もちろん、既存アプリケーションのコードの変更は一切必要がありません。

また、認証ベースを格納するファイルは、既定では Web アプリケーションのフォルダ内の App_Data フォルダ内に格納されため、配布する際には、アプリケーションと一緒に配布することができます。

つまり、Web アプリケーションの配布先で、いちいちユーザーを作成し直す必要が無いのです。

なお、ASP.NET 認証は、設定手順はことなるものの FTP サイトにも適用することが可能です。
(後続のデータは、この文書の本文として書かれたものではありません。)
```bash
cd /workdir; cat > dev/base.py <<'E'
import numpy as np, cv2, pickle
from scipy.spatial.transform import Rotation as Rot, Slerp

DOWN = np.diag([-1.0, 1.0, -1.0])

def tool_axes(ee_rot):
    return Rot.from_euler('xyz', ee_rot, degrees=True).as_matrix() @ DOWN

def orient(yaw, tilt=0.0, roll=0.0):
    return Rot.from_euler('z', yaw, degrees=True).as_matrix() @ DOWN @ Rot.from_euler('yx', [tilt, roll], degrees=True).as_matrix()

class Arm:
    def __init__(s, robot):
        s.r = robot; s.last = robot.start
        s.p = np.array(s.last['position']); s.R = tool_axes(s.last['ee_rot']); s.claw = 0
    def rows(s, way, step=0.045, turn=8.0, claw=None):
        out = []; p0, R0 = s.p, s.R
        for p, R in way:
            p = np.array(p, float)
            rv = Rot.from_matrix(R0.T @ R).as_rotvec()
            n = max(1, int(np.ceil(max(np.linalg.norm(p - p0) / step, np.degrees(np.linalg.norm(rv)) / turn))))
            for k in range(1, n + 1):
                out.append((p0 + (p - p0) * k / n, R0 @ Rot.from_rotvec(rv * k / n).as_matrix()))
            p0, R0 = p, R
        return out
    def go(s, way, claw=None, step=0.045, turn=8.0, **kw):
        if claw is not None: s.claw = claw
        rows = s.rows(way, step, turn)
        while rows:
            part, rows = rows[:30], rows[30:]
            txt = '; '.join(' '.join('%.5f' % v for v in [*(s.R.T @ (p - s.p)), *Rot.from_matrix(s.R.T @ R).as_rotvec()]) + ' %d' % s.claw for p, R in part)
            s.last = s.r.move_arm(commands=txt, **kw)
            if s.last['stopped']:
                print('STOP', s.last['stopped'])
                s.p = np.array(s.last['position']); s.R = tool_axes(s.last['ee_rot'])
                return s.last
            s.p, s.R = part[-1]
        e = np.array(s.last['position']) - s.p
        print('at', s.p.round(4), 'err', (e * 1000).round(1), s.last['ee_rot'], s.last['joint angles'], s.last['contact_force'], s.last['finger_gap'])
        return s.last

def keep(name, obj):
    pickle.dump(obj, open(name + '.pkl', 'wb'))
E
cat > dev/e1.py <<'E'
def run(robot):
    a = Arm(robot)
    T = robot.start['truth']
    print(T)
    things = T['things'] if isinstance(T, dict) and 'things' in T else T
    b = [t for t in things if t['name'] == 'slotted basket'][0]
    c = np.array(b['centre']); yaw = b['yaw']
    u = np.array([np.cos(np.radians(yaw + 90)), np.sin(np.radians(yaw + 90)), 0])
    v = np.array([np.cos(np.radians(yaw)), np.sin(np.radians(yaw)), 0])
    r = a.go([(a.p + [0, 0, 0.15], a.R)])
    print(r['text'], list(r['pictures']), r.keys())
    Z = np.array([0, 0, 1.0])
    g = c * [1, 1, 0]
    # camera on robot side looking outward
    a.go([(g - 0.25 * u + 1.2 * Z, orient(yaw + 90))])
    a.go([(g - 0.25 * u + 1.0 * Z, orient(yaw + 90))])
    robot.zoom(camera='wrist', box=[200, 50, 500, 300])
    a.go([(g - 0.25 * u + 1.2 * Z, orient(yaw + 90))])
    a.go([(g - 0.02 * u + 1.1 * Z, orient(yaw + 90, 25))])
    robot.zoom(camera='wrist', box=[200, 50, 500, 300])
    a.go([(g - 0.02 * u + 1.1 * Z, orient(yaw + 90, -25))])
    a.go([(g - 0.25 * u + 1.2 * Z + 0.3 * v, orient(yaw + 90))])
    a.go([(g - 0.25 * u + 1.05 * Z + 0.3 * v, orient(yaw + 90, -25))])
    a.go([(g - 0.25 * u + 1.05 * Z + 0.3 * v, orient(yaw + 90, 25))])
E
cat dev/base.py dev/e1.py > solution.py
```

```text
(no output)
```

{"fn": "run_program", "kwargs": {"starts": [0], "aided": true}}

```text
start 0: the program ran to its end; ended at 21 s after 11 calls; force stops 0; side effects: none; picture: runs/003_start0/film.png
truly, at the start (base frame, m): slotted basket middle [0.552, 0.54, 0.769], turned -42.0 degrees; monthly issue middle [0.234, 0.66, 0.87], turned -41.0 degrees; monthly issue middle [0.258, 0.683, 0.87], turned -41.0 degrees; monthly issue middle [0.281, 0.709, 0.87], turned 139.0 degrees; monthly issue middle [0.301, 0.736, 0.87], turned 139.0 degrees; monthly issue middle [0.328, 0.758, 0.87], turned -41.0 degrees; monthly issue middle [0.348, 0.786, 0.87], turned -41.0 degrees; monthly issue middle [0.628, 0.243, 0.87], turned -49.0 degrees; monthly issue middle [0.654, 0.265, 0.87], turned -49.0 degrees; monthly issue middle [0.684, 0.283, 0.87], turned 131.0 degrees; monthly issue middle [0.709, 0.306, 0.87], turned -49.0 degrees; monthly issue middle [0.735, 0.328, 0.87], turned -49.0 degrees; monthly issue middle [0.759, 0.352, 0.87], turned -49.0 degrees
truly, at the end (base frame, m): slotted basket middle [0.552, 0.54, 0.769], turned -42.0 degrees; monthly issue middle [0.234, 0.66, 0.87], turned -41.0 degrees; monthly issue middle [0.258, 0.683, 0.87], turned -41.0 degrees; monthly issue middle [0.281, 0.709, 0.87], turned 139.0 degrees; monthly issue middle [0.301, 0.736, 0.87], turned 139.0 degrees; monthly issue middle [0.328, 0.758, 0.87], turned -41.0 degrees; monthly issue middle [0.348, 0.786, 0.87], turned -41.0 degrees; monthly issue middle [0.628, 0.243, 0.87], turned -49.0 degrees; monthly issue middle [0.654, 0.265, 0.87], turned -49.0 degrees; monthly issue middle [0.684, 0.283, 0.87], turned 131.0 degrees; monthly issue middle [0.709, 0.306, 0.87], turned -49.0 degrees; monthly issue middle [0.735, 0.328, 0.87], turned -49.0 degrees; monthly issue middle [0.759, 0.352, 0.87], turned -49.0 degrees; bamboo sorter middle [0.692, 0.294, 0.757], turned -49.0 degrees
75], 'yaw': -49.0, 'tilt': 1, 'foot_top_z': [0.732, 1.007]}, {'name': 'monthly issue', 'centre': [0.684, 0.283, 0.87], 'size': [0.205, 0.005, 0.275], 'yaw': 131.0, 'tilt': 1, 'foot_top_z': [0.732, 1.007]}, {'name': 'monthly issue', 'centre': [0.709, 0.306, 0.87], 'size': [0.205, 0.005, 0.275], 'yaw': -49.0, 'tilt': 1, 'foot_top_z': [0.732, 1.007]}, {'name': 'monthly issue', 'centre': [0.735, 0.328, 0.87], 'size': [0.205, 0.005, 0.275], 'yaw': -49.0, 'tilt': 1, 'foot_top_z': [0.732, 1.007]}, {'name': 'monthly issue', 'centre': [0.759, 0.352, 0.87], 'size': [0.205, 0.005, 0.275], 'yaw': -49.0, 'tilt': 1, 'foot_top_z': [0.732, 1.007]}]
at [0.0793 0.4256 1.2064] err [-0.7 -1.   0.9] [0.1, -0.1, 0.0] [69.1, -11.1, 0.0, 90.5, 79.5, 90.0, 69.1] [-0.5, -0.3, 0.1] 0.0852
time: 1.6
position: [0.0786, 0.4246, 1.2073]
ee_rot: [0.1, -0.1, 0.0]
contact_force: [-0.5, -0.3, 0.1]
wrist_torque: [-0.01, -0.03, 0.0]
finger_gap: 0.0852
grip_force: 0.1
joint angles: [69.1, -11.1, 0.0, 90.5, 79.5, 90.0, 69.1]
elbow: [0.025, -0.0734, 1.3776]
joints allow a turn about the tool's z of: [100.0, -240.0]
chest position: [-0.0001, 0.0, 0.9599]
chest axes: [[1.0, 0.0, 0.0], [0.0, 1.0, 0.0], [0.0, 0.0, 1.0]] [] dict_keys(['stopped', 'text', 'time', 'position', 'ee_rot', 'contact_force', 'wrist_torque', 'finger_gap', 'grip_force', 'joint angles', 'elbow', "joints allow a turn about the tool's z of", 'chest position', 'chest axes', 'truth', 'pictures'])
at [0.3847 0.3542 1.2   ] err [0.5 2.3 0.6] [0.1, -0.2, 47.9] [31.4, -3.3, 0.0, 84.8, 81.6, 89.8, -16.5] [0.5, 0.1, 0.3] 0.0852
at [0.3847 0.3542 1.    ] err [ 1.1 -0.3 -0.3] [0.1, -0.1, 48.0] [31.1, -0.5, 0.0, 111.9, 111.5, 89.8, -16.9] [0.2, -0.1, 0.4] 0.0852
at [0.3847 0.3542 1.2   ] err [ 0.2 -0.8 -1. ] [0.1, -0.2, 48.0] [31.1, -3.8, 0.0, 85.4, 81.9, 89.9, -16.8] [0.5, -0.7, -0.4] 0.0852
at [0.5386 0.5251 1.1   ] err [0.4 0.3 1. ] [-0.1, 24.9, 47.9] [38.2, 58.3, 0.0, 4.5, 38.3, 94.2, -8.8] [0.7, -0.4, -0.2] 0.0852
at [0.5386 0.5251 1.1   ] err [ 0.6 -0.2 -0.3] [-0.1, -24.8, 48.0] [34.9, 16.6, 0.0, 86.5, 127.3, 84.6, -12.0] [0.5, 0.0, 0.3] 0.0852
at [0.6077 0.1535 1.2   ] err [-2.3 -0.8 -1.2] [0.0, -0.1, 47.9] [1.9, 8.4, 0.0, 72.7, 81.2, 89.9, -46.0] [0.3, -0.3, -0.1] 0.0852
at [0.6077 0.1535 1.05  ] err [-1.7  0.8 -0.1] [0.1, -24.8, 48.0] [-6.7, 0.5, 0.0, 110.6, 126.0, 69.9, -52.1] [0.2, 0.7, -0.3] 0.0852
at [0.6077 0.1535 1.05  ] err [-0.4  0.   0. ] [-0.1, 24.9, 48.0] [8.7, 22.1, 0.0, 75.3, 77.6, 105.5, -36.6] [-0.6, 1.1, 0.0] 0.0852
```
今回は、Web サイトへの ASP.NET 認証の具体的な手順を以下に記述します。

 

IIS 7 に ASP.NET 認証を適用する方法

準備
====

  • SQL Server をインストール(※1)
  • IIS の追加セットアップで [フォーム認証]、[URL 認証] (※2)をインストール
  • login.aspx を作成し、目的の仮想ディレクトリに配置
    ※1: DB への接続文字が既定で Express Edtion のものになっているので、初めは Express Edtion を入れておくのが良いでしょう。もちろん、接続先を任意で変更も可能です。
    ※2: Windows Server 2008 では R2 βも含め [URL 承認] となっています。

login.aspx の内容
-------------------------
<html>
  <head>
    <title>Login to my web page</title>
  </head>
  <body>
    <form runat="server">
      <asp:Login runat="server" />
    </form>
  </body>
</html>

設定手順
========

  • [スタート] ボタン – [コントロールパネル] – [管理ツール] から [インターネット インフォメーション サービス(IIS) マネージャ] (※以下 [IIS マネージャー ] と表記) を起動
  • 画面左のツリーを展開し、目的の Webサイト、もしくは仮想ディレクトリを選択

  • 仮想ディレクトリのアイコンがフォルダアイコンの場合は、マウスの右ボタンをクリックし、表示されたコンテキストメニューより [アプリケーションへの変換] を選択

  • .NET ユーザーの作成
      

    • 画面右の [機能ビュー] より [.NET ユーザー] をダブルクリック   
    • [.NET ユーザー] 設定画面の右 [操作] パネルから [追加...] リンクをクリック   
    • [.NET ユーザーアカウントの詳細] 画面が表示されるので各項目に適切な値を入力し [OK] ボタンをクリック
  • フォーム認証の有効化   

    • [機能ビュー] より [認証] アイコンをダブルクリック   
    • [認証] の設定画面が表示され、使用可能な認証方式の一覧が表示されるので、”フォーム認証”、”匿名認証” を “有効” に設定し、他は “無効” に設定   
    • 認証方式の一覧の “フォーム認証” 上でマウスの右ボタンをクリックし、表示されたコンテキストメニューより [編集...] を選択   
    • [フォーム認証設定の編集] ダイアログボックスが表示されるので、同ダイアログボックスの [ログイン URL] の内容が “login.aspx” になっていることを確認
  • 認証規則の設定   

    • [機能ビュー] より [認証規則] アイコンをダブルクリック   
    • [認証規則] の設定が面が表示されるので、画面右の [操作] パネルから [拒否規則の追加...] リンクをクリック   
    • [拒否の認証規則の設定] ダイアログボックスが表示されるので、[この Web コンテンツのアクセスを拒否する : ] の項目で、オプションボタン ”すべての匿名ユーザー” にチェックを付け [OK] ボタンをクリック
  • web.config ファイルの編集   

    • エクスプローラーを使用して目的の仮想ディレクトリの物理パスにアクセス   
    • web.config ファイルをメモ帳でオープン   
    • 要素に <modules> 要素があるか確認し、なければ <system.webServer> 下に追加   
    • 要素内を以下のように設定
    <modules>      <remove name="FormsAuthentication" />      <add name="FormsAuthentication" type="System.Web.Security.FormsAuthenticationModule" /> </modules> 
      - web.config ファイルを上書き保存
  • 設定を行った仮想ディレクトリ内のコンテンツにアクセスし、ログイン用ダイアログボックスが表示されるか確認

  • 作成した .NET ユーザーの情報をログイン画面に入力し、ログインすることが可能か確認

以上で設定は完了です。

ブラウザから目的のコンテンツにアクセスし、以下のような認証画面が表示されるか確認してください。

認証画面が表示されたら、次に作成した .NET ユーザーのアカウント情報を使用してログオンし、目的のコンテンツが表示されるか確認してください。

次は FTP サイトへ ASP.NET 認証を適用する手順について書きたいと思います。